Injecting medicines is one of the widely used methods in attempt to relieve the back pain and inflammation. Often it proves helpful for some people. The injections are commonly consisting of a steroid and a numbing medicine. It is not beyond the realms of possibility that the injection may relieve the painful symptoms completely and for a prolonged period of time, however, it is worth noting that not everyone gets the same relief.
Types of Injections
Back injections are mainly used to help treating two major back pain problems: radiculopathy and spinal stenosis. In certain occasions medics also use injections for several other types of back pain. The back injections are also used sometimes for diagnostic purposes, i.e. to help find out what’s causing the pain.
Radiculopathy refers to inflammation or damage to a nerve usually in the neck or the low back. The origin of the problem is typically the place where the nerve exits the spine. Talking about radiculopathy, the distinctive symptom would be sharp pain shooting from the lower back down into one or both legs or from the neck into the arm. A herniated disc may very well be a cause for radiculopathy.
With spinal stenosis, the lower spinal canal (the foramina through which the nerves are passing) becomes narrowed. As a result, it compresses the nerves inside. This usually causes pain in the buttock or leg and may or may not be accompanied by back pain. In spinal stenosis pain often becomes worse with activity. Sometimes it may lessen when you lean forward.
Medications for back pain can be injected into the area around the inflamed or damaged nerves. There are several kinds of injections typically used, including: epidural, nerve block, discography.
Epidural Injections in Treating Back Pain
The meaning of epidural is “around the spinal cord.” Traditionally, epidural injections are administered by a doctor, in the doctor’s office or the hospital.
Anaesthesiologists, physiatrists, or interventional radiologists with special training are also among the medical professionals administering the epidural injections.
Before the procedure, you are likely to be sent for an imaging test. This may involve a CT scan or an MRI of the back. The test allows the medics to identify possible causes of back pain.
After the scan, at the doctor’s office, you will be placed face down on a table or special bed. The doctor might give you a sedating medication, although the sedation is usually unnecessary. Here are typical steps of the procedure:
- The skin will be cleaned and the anaesthetic will be injected to numb the area.

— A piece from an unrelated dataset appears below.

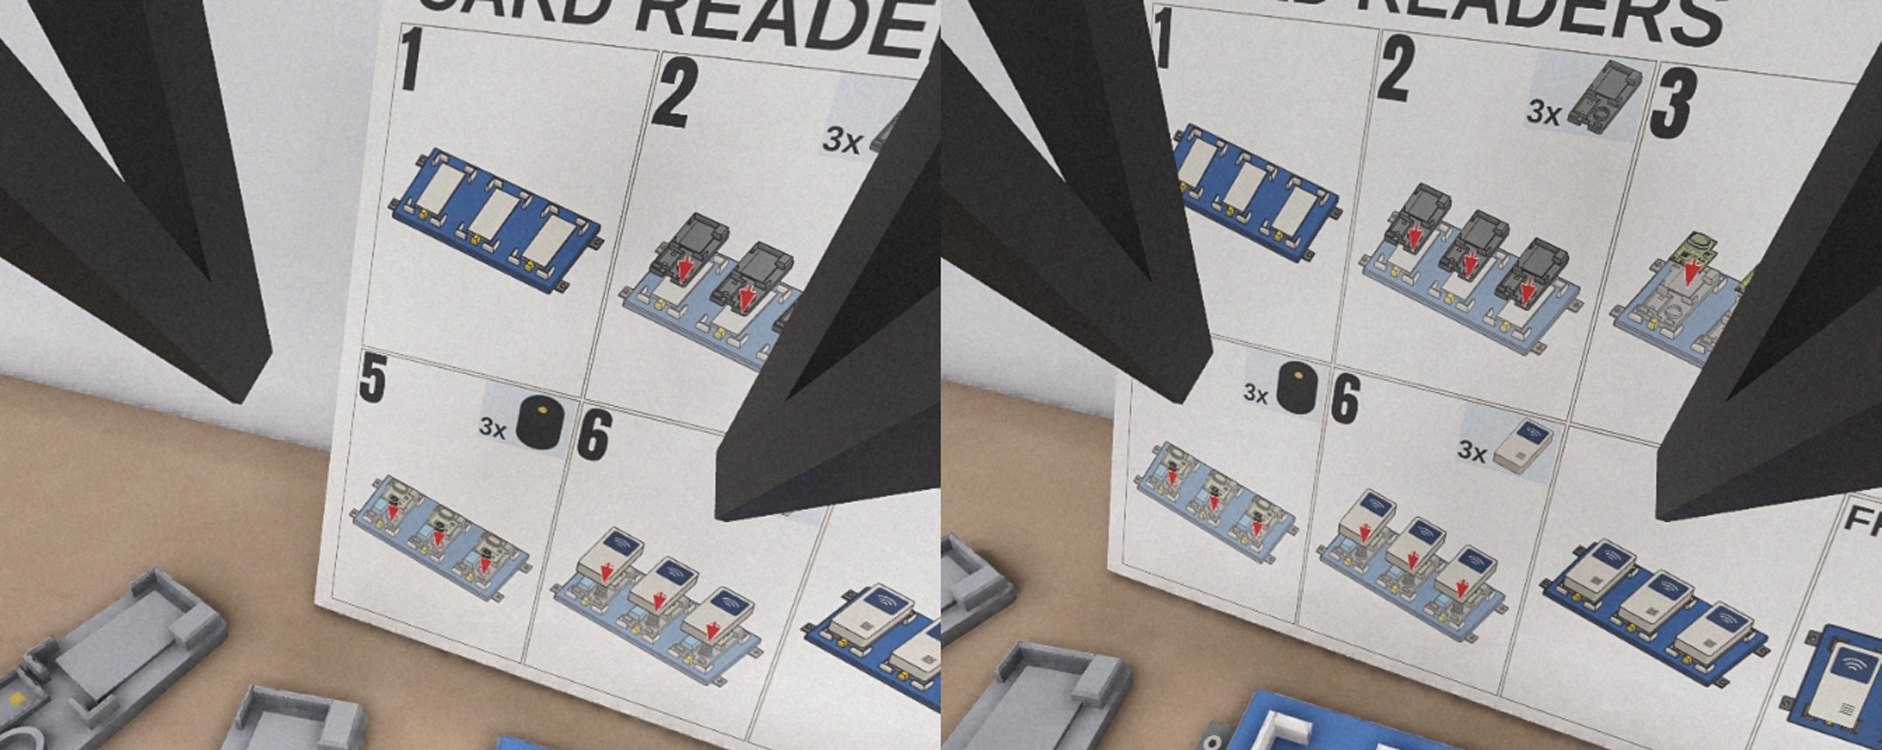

- Medics then will insert a needle through the skin toward the spine.
- Using a machine that produces live X-ray video called fluoroscopy, the doctor will carefully move the needle between the bones of the spine.
Using a contrast dye, the doctor will confirm the needle is placed in the epidural space. That’s the space between the dura matter (fibrous outer covering) of the spine and the spinal cord inside it. After ensuring that the needle is in position, the doctor will inject a solution into the epidural space. The solution contains a steroid medicine, also called corticosteroid, usually together with an anaesthetic medicine.
The epidural injection is usually not painful because of the numbing medicine used at the start. Many people will experience some moderate tenderness for up to a few days after the injection.
Nerve Blocks Treating Back Pain
Performing a nerve block, medics inject the tissues near the nerve with a numbing medicine, or anaesthetic. Lidocaine is the most common anaesthetic used. After the injection, the patient will usually rapidly experience numbness with near-complete pain relief. The numbness wears off, however, after several hours.
Some doctors use nerve block injections for diagnostic purposes. If that was the aim of the procedure, you’ll be asked which injection causes the pain to cease. That nerve may then be chosen for an epidural injection with both steroid and anaesthetic medicine. Or it may help the doctor to determine if some other treatment is more suitable for this particular condition. Nerve blocks are also often used as anaesthesia during surgery or other medical procedures.
Discography Injections as a Diagnostic Procedure
In some patients back pain is caused by a damaged disc between spinal bones, or vertebrae. Performing discography, doctor injects contrast dye directly into the intervertebral disc. The medics then observe the disc on an X-ray video screen. If contrast dye starts leaking out of the disc, and the patient’s usual back pain reoccurs, the test is considered positive. Clinical studies, however, have not reflected that discography is always a helpful test.
Injections for Back Pain: Risks
Mild soreness or pain at the site after an injection for back pain is common. Headache, nausea, and vomiting sometimes may also occur. On rare occasions, back injections cause significant bleeding or infection. All the risks involved in the procedure should be thoroughly discussed with the doctor before administering an injection.